A React API playground component renders an endpoint selector, a URL bar, an optional JSON request body, and a response panel with syntax highlighting. Clicking Run triggers an 800ms simulated request, then reveals the JSON response via Framer Motion AnimatePresence.

  • Stack: React 18 + Framer Motion 11 + Lucide React + Tailwind v4 CSS tokens, ~540 lines.
  • Custom JSON tokenizer highlights string keys (accent color), string values (green), numbers (amber), booleans/null (purple) without any external syntax library.
  • Accessible: all interactive elements are native buttons; the Run button disables and shows a spinner during the pending state.
  • Fully responsive, the header row wraps on small screens; the request/response grid collapses to a single column when no body is provided.
  • Copy-to-clipboard uses navigator.clipboard.writeText with a 2-second visual confirmation state.

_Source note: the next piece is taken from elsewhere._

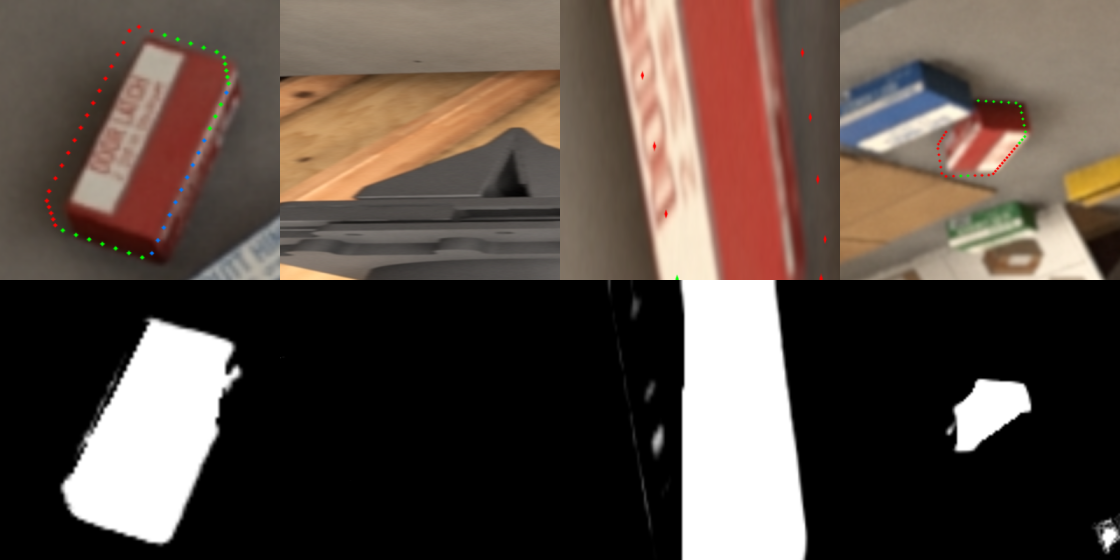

An API playground section lets developers test HTTP endpoints directly inside your documentation page, without opening Postman or switching context. This React component bundles endpoint selection, request body display, a simulated execution flow, and a syntax-highlighted JSON response panel into a single self-contained section.

Anatomy

The component has three visual zones. A header bar contains the endpoint selector (a dropdown animated with AnimatePresence), the URL bar showing base URL + path, and the Run button with loading state. Below it, a content area splits into two columns when the selected endpoint has a request body: left column shows the JSON body, right column the response. When there is no body, the response takes the full width. A pill badge with a Braces icon sits above the heading as a category marker.

How it works

State is managed with four booleans: isRunning, showResponse, copied, and showEndpointList. Pressing Run sets isRunning to true and showResponse to false, then a setTimeout of 800ms flips both. The response panel uses AnimatePresence in wait mode to cross-fade between three keyed states: 'loading' (centered spinner), 'response' (fades in from y+8), and 'empty' (dimmed prompt text). The JSON tokenizer is a custom character-by-character parser that matches key patterns, string values, numbers, and booleans using regex, returning an array of colored segments rendered as inline spans inside a pre element with line numbers.

How to build it in React

  1. Define your endpoint data structure

    Create an ApiEndpoint interface with method, path, label, an optional body string, and a response string. The response is pre-serialized JSON, this keeps the component purely presentational and avoids any live network call in the demo.

    interface ApiEndpoint {
      method: "GET" | "POST" | "PUT" | "DELETE" | "PATCH";
      path: string;
      label: string;
      body?: string;
      response: string;
    }
  2. Build the animated endpoint dropdown

    Toggle showEndpointList with the selector button. Wrap the dropdown list in AnimatePresence and animate it with opacity and a 4px y offset. On item click, update selectedIdx, close the list, and reset showResponse so the old response does not persist.

    <AnimatePresence>
      {showEndpointList && (
        <motion.div
          initial={{ opacity: 0, y: -4 }}
          animate={{ opacity: 1, y: 0 }}
          exit={{ opacity: 0, y: -4 }}
          transition={{ duration: 0.15 }}
          style={{ position: "absolute", top: "calc(100% + 4px)", zIndex: 50 }}
        >
          {endpoints.map((ep, i) => (
            <button key={i} onClick={() => {
              setSelectedIdx(i);
              setShowEndpointList(false);
              setShowResponse(false);
            }}>
              {ep.label}
            </button>
          ))}
        </motion.div>
      )}
    </AnimatePresence>
  3. Simulate the loading and response cycle

    The handleRun callback sets isRunning true and clears showResponse, then resolves after 800ms. In the response panel, use AnimatePresence with mode='wait' and three keyed children so React unmounts one state fully before mounting the next.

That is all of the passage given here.